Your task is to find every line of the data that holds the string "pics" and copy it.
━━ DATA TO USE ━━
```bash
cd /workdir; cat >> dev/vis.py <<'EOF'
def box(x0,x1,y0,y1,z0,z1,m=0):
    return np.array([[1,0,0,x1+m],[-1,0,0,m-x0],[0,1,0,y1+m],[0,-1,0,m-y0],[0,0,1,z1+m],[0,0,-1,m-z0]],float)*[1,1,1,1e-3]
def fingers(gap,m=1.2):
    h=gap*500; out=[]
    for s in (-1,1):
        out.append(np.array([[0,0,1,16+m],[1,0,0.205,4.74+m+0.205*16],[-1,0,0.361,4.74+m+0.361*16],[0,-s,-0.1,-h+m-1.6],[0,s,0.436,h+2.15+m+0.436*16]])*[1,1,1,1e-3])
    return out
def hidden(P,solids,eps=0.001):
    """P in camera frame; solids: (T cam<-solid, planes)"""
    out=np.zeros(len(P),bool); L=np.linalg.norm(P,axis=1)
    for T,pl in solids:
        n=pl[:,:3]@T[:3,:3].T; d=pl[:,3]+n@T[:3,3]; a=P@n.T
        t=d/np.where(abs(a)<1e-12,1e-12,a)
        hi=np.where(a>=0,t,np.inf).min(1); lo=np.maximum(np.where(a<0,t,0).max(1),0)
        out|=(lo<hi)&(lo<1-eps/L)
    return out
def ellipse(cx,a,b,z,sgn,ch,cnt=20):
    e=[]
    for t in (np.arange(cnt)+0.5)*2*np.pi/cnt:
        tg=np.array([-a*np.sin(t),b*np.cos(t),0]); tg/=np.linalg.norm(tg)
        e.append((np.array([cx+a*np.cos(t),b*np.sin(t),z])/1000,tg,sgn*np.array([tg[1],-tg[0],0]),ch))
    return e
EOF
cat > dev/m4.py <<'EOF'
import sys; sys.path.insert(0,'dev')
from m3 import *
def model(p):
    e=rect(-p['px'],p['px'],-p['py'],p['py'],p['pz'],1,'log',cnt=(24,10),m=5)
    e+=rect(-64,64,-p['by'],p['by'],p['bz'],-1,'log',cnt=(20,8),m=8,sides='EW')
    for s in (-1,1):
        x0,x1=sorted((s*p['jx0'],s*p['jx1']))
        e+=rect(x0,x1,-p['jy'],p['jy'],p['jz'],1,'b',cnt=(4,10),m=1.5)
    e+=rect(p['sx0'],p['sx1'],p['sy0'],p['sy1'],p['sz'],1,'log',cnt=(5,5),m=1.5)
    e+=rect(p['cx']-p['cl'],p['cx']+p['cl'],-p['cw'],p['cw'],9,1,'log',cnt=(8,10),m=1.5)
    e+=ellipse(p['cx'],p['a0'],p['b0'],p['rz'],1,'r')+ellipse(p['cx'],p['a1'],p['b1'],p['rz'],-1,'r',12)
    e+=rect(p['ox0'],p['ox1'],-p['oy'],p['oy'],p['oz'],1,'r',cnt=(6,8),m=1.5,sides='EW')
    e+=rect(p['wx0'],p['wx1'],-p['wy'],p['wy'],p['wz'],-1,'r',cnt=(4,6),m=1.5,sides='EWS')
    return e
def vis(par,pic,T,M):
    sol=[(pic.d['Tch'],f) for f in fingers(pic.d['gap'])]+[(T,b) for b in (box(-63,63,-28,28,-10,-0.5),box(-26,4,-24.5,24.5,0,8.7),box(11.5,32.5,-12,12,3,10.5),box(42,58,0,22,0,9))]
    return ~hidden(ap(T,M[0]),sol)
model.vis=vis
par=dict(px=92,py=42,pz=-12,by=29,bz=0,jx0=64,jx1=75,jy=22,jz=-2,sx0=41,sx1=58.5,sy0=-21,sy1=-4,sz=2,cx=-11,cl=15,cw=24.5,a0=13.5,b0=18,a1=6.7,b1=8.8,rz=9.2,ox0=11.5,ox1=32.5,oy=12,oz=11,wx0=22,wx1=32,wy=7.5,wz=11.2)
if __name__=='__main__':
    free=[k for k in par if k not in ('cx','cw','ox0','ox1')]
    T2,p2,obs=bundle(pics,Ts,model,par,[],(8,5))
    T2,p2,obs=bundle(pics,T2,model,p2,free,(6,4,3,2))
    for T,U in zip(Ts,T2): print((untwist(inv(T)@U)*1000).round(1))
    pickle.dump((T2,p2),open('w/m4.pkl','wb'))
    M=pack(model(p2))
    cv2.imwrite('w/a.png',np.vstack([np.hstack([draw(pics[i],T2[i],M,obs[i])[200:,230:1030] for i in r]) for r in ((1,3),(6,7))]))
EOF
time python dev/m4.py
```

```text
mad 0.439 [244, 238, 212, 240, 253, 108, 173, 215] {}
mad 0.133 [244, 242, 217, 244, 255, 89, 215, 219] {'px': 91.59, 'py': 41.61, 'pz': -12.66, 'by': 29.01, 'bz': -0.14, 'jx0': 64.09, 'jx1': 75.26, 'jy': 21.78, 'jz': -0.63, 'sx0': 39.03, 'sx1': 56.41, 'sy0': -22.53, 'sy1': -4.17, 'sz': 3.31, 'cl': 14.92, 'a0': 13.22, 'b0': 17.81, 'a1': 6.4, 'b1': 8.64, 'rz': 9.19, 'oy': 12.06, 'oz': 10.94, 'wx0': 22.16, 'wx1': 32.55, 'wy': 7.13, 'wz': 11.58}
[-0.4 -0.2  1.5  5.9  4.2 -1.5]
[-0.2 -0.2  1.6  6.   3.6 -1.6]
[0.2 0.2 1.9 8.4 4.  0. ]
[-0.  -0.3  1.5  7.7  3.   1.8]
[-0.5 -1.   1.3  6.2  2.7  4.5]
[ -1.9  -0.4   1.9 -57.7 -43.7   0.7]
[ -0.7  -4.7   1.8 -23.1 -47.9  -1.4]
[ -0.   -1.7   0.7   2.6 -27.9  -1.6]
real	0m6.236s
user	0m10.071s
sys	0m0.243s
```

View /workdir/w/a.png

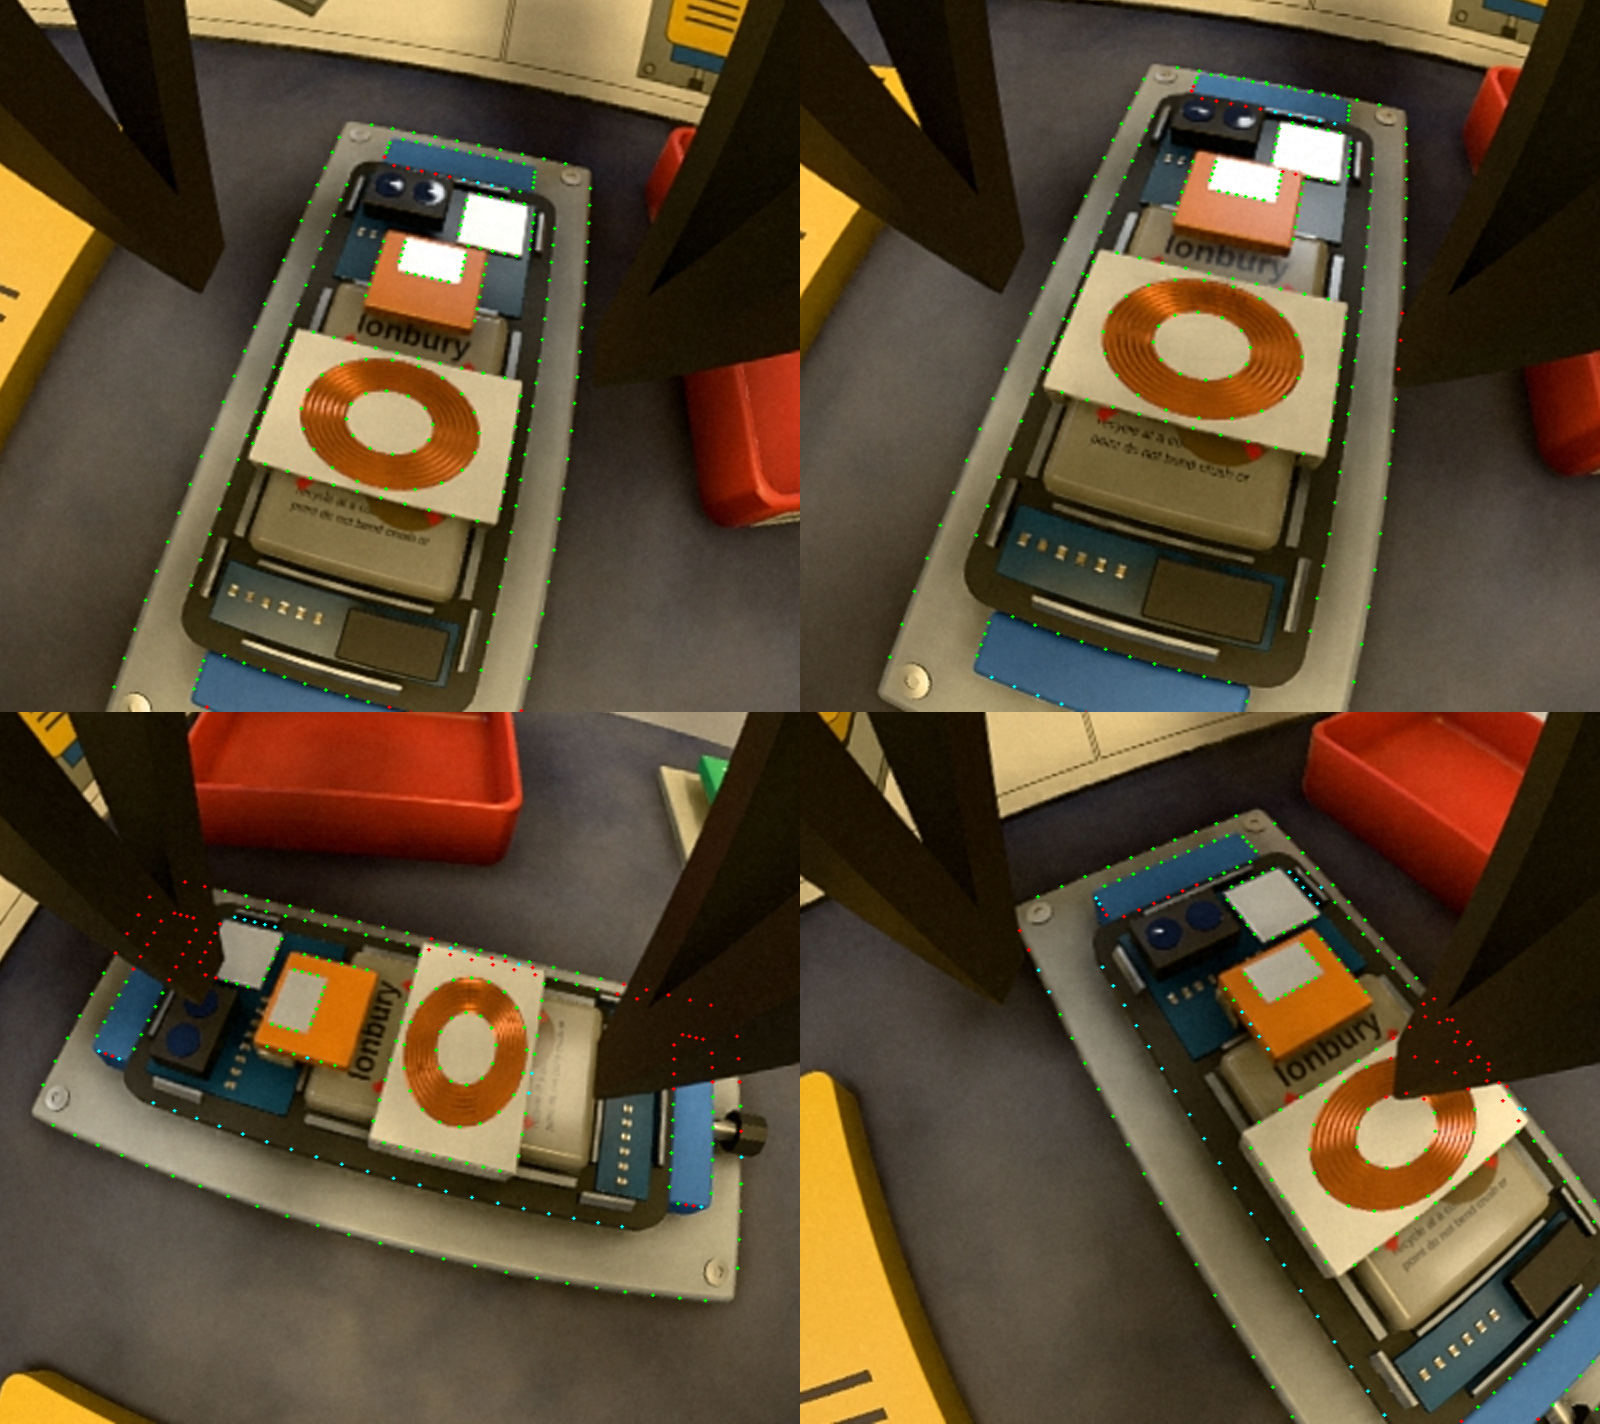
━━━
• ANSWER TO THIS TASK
    T2,p2,obs=bundle(pics,Ts,model,par,[],(8,5))
    T2,p2,obs=bundle(pics,T2,model,p2,free,(6,4,3,2))
    cv2.imwrite('w/a.png',np.vstack([np.hstack([draw(pics[i],T2[i],M,obs[i])[200:,230:1030] for i in r]) for r in ((1,3),(6,7))]))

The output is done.